Selain konektivitas, Pemkab Taliabu juga mengalokasikan anggaran signifikan melalui APBD untuk program revitalisasi sarana dan prasarana pendidikan. Upaya ini turut diperkuat dengan dukungan program dari APBN, yang difokuskan pada pembangunan maupun perbaikan fasilitas sekolah yang menjadi prioritas.

Menurut Sashabila, langkah tersebut penting untuk memastikan lingkungan belajar yang layak dan nyaman bagi para siswa. “Kami memastikan suasana dan lingkungan belajar anak-anak benar-benar mendukung proses pendidikan,” katanya.

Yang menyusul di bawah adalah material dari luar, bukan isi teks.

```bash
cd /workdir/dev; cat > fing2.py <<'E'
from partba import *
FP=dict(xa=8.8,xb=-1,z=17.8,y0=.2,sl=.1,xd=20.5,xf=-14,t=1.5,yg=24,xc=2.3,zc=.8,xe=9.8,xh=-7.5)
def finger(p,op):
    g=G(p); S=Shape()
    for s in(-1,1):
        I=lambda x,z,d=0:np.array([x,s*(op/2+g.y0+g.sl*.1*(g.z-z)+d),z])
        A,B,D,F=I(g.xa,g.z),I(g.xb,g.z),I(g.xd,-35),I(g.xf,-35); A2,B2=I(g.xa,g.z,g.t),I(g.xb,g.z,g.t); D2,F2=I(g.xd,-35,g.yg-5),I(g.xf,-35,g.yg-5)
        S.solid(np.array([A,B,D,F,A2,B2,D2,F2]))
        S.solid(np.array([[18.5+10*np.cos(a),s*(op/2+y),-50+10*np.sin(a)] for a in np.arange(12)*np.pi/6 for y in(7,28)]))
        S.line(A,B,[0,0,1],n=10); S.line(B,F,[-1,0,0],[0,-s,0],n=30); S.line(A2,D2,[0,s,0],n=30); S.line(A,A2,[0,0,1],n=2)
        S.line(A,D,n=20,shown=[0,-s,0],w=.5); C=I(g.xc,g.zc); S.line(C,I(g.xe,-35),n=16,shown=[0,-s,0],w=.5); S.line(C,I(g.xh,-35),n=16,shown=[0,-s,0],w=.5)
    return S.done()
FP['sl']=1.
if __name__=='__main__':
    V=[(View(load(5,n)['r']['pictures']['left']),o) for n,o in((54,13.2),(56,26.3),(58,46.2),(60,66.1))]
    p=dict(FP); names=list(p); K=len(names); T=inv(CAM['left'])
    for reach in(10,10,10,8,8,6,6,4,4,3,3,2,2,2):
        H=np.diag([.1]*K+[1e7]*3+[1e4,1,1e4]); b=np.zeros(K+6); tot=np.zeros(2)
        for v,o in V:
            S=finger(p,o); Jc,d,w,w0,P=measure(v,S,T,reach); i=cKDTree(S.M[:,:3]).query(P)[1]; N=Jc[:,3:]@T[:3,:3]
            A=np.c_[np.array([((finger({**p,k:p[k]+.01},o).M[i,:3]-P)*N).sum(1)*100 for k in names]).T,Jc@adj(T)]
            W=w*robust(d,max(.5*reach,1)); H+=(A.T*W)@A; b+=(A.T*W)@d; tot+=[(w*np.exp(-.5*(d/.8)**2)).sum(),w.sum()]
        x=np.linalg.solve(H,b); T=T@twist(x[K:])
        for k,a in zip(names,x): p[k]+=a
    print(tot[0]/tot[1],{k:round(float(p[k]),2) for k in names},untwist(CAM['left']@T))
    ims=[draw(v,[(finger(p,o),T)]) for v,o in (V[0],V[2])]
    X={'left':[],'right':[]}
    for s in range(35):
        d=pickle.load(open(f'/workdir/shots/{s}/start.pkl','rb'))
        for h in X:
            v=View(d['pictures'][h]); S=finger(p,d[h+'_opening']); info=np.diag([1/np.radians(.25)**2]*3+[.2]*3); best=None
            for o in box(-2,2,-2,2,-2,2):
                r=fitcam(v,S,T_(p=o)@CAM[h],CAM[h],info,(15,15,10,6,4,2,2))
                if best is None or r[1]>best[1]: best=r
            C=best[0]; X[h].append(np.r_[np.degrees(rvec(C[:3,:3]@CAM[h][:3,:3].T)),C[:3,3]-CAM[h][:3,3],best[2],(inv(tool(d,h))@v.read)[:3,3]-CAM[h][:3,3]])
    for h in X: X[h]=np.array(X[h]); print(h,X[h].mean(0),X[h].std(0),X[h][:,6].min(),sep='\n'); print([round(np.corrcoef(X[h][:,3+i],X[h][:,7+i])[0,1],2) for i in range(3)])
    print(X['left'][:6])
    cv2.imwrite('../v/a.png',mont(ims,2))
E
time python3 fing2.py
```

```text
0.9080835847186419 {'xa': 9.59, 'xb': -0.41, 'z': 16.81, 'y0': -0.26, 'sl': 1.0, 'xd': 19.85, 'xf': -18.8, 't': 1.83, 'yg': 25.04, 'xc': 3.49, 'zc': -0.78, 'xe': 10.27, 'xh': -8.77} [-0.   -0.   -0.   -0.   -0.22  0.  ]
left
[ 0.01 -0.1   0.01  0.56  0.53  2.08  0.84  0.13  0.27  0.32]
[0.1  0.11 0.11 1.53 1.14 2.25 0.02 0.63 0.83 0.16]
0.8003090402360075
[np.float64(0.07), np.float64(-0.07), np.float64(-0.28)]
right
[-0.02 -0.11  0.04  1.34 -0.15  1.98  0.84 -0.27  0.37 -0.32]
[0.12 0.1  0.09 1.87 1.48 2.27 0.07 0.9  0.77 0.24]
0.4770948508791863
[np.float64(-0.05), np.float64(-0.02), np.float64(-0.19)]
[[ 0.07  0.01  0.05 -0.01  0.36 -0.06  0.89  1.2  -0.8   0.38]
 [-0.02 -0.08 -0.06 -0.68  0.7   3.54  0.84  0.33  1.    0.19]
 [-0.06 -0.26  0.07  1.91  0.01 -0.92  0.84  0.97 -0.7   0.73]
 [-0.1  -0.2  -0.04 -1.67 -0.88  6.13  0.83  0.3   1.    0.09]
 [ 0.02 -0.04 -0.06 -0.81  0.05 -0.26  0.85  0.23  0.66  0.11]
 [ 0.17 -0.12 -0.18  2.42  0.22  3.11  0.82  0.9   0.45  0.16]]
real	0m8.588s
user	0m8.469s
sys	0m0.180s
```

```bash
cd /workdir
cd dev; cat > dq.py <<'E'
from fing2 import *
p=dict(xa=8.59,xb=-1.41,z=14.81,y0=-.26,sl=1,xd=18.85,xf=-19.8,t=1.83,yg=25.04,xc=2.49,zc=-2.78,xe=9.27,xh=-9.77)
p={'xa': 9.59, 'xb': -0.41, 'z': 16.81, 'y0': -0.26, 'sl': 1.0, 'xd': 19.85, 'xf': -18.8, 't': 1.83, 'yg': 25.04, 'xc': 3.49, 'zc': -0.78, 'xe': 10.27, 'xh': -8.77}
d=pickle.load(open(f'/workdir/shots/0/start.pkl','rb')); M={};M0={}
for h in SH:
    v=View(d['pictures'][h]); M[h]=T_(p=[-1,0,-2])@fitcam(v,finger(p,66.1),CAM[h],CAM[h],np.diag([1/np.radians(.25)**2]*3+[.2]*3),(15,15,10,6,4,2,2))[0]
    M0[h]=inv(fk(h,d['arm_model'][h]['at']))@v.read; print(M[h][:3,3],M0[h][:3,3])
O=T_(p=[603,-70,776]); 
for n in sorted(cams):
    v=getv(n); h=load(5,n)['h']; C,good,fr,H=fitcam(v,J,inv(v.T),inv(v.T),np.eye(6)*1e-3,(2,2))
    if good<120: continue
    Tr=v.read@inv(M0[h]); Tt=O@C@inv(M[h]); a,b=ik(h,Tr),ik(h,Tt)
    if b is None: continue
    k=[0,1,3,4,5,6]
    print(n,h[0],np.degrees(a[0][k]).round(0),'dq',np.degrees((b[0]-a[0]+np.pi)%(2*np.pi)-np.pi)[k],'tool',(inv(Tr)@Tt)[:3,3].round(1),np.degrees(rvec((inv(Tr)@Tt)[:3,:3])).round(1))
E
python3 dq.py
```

Di sisi lain, peningkatan kualitas tenaga pendidik juga menjadi perhatian utama. Program sertifikasi guru terus didorong, meski dihadapkan pada keterbatasan fiskal daerah. Untuk itu, Pemkab Taliabu menjalin kerja sama dengan sejumlah perguruan tinggi melalui skema Rekognisi Pembelajaran Lampau (RPL) berbasis afirmasi.

Beberapa universitas yang telah memiliki program tersebut antara lain Universitas Gadjah Mada, Institut Pertanian Bogor, dan Universitas Hasanuddin. Melalui skema ini, pembiayaan pendidikan tidak sepenuhnya dibebankan kepada peserta, melainkan menggunakan sistem subsidi silang.

“Program ini memungkinkan biaya tidak 100 persen ditanggung mahasiswa. Ada skema pembagian biaya atau cross-subsidi yang sangat membantu,” jelasnya.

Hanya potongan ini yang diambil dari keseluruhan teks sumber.